I distinctly remember the vivacious optimism that inundated the United
States when the Soviet Union imploded in the early 1990s. This was not
glee generated by the doom of an implacable enemy, but thrill germinated
by the real possibilities that the future held for freedom.
And nothing encapsulated the spirit of the times better than the idea of
“no democracy, no aid.” Democracy would no longer be the esoteric
virtue of Westerners but the ubiquitous expression of our common
humanity.
But sadly America’s actions have fallen far short of its words.
Suspending aid, as many diplomats are apt to point out, is no panacea
for all the ills of the world. Nor are sanctions. But that’s a poor
excuse for the cynicism that dominates conventional foreign policy.

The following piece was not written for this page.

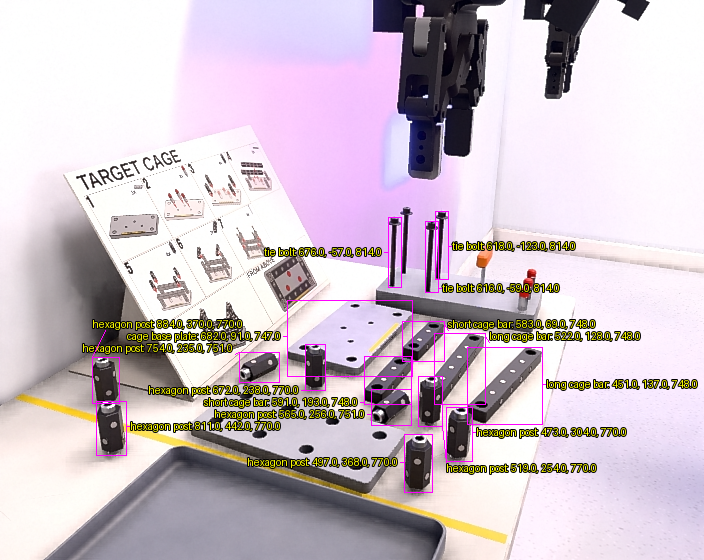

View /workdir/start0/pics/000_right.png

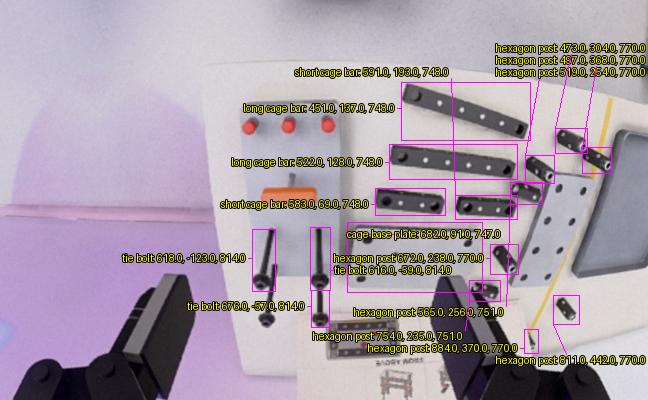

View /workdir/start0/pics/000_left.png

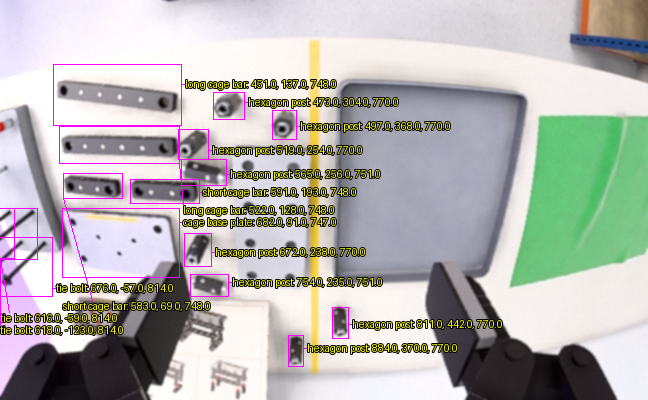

There is space for transformative vision in diplomacy.
Sanctions tipped the balance against apartheid in South Africa, minority
rule in Zimbabwe, and military dictatorship in Myanmar. Sanctions also
buttressed peaceful transitions in these countries. Without the hope of
peaceful resolution embedded in the sanctions, a descent to violence
would have been inevitable.
Now that large swaths of Africa have become safely democratic, ancient
and fragile Ethiopia, where a precarious dictatorship holds sway, is
dangerously out of sync with the times.
In May, America’s secretary of state, John Kerry, visited Ethiopia and lauded the country’s economic growth. His words showed how little attention he paid to reality. The State Department’s annual report on human-rights conditions
has been critical of Ethiopia’s government since 2005. I’d like to
think that report represents the real stance of America’s government,
rather than Mr. Kerry’s praise for our authoritarian leaders.
Not much has changed since our last dictator, Mr. Meles, died last
August. There have been no major policy changes. The draconian press and
antiterrorism laws are still there. There has been no improvement when
it comes to press freedom.
With a population fast approaching 100 million, Ethiopia, unlike
Somalia, is simply too big to ignore or contain with America’s regional
proxies.
As Ethiopia goes, so goes the whole Horn of Africa — a region where
instability can have major security and humanitarian implications for
the United States and Europe. Al Qaeda has a presence here, and hundreds
of millions of aid dollars flow into the region while millions of
emigrants flow out.
In other words, Ethiopia must not be allowed to implode. And it would be
irresponsible for the world’s lone superpower to stand by and do
nothing.
It is time for the United States to live up to its historical pledge by
taking action against Ethiopia, whose reckless government has, since
2005, been the world’s star backslider on democracy.
I propose that the United States impose economic sanctions on Ethiopia
(while continuing to extend humanitarian aid without precondition) and
impose travel bans on Ethiopian officials implicated in human rights
violations.
Tyranny is increasingly unsustainable in this post-cold-war era. It is
doomed to failure. But it must be prodded to exit the stage with a
whimper — not the bang that extremists long for.
I am confident that America will eventually do the right thing. After
all, the new century is the age of democracy primarily because of the
United States.
Here in the Ethiopian gulag, this alone is reason enough to pay homage to the land of the brave.